Переход через Каменный Пояс был ужасным. Ладьи тащили на себе, через непроходимые скалы, через ущелья, мимо пропастей… устало охая, но держа шаг – шататься из стороны в сторону было опасно. Несли ладьи часами, днями, без жалоб и стонов, обливаясь потом. Даже Ермак помогал товарищам, иначе и быть не могло, он был батькой, атаманом, на которого равнялись все без исключения. Пока он шел через скалы, и другие останавливаться не смели. Даже отец Вакула безропотно помогал казакам; Ермак ни для кого не делал исключения. Кто в Сибирь собрался, от волока не отвертеться. А молиться – что ж, молись себе на привале, сколько влезет.
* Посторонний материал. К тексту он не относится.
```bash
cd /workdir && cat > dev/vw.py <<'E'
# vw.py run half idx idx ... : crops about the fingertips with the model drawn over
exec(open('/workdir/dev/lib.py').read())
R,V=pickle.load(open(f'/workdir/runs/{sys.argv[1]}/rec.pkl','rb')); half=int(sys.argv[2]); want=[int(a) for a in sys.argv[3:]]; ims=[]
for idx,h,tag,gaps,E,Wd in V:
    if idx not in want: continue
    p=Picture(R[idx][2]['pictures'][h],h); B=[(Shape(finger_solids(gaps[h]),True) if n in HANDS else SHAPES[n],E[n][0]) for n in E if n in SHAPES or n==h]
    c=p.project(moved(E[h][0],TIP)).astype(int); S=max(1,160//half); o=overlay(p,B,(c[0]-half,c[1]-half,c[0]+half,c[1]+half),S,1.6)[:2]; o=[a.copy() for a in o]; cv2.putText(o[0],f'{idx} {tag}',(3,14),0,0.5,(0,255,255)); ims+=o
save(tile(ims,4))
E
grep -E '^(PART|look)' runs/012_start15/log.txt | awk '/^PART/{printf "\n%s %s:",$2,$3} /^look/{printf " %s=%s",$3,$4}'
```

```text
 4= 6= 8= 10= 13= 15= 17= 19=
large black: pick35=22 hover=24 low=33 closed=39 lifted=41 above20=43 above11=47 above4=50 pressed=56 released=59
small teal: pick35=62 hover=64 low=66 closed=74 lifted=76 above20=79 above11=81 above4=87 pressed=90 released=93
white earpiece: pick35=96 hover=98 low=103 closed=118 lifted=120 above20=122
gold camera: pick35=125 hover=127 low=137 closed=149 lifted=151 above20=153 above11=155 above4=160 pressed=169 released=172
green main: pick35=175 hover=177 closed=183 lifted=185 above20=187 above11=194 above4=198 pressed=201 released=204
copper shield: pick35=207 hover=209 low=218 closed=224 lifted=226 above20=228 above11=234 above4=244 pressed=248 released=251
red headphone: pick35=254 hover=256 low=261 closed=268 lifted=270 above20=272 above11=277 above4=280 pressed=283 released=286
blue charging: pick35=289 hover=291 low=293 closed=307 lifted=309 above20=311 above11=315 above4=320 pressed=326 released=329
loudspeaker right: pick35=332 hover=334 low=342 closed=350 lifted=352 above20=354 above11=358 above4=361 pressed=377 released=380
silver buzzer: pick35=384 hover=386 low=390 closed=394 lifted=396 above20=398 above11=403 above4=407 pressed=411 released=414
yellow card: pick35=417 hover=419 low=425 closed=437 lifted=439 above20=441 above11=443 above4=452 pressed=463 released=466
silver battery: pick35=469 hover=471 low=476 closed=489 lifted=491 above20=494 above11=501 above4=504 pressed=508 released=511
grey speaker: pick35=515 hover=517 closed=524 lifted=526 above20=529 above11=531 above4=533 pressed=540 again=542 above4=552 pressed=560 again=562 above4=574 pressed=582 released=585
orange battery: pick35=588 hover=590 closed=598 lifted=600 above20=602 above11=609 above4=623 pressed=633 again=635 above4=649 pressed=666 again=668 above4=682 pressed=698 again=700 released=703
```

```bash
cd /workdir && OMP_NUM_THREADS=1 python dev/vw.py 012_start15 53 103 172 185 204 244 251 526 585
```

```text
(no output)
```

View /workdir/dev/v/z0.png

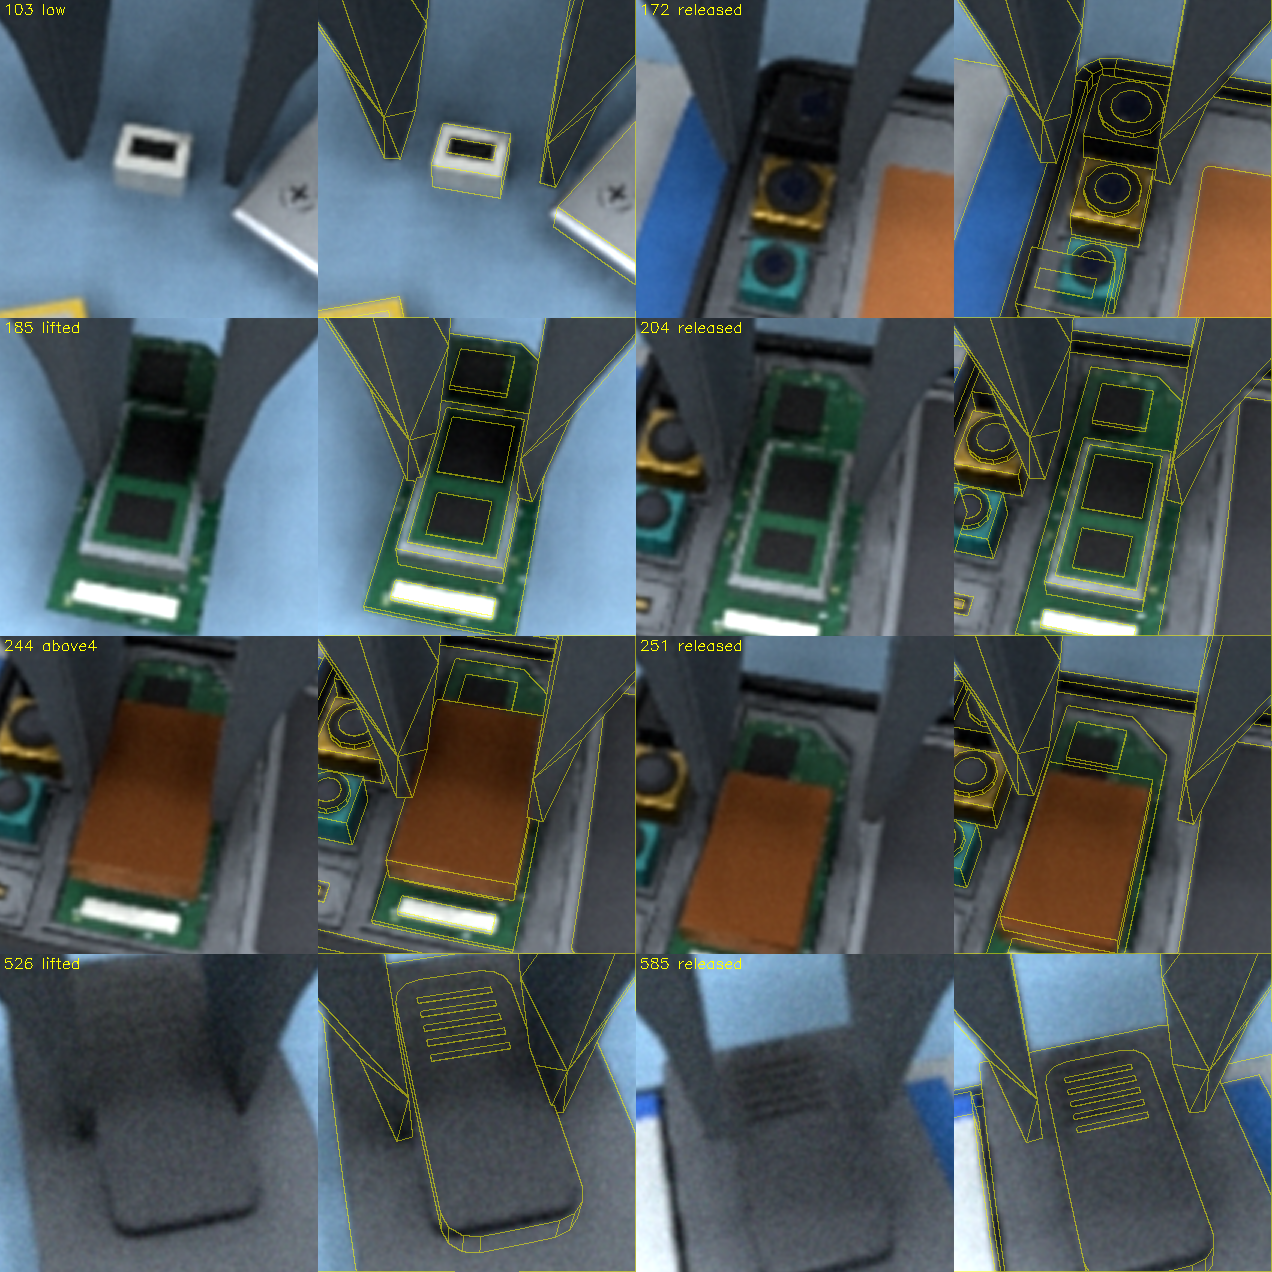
И несмотря на все тяготы, дело сладилось. Никто не погиб, никого не убили. Те из местных, кого повстречали «лыцари» на своем пути, сопротивления казакам не оказывали. Раны, вывихи да синяки вечерами на привалах лечил захваченный из Орельца коновал. У старого Лупина дел было много. Средств, чтобы лошадь поднять на ноги, он знал немало, а чем казак лучше лошади?

Лупин варил мази, припарки, тер присыпки, вонявшие просто ужасно, но помогавшие отлично. В дело шло все, от мха до вялых цветочков. И то, что никто из тех, кого он пользовал своими снадобьями, не окочурился от отравления, говорит лишь о несгибаемом здоровье казачьих желудков.

Медленно, но верно, продвигались они вперед. Поставили несколько укрепленных палисадов, и когда, наконец, добрались до реки Тагил, кому угодно показалось бы, что Ермак со товарищи заново повторил чудо Моисея: прошелся по пустыне каменной, да не за сорок лет. И вот перед ними лежала вымученная в мечтах, неизвестная, безмерно богатая, благословенная земля.

Они одолели барьер непроходимый, Пояс Каменный, тысяча человек с ладьями на плечах. На берегу тагильском рухнули в сырой песок на колени, священники прошлись по рядам воинов, благословляя казаков да вспрыскивая их святой водицей. А потом запели, моля Богородицу о помощи и защите святого воинства, с тоской поглядывающего на бескрайние просторы, на каменные пустыни и степи, болота и леса… Нависало над этой красотой небо, такое бесконечное, такое невероятное, какое может быть только над Мангазеей сказочной. Небо, в которое глянешь, словно в глаза божьи окунешься…

Машков стоял на коленях рядом с Марьянкой. У девушки в руках была хоругвь, ветер трепал ее золотистые волосы, отросшие за время похода и слегка завивающиеся. Вечером придется браться Машкову за нож, чтобы обстричь «Борькины» волосья.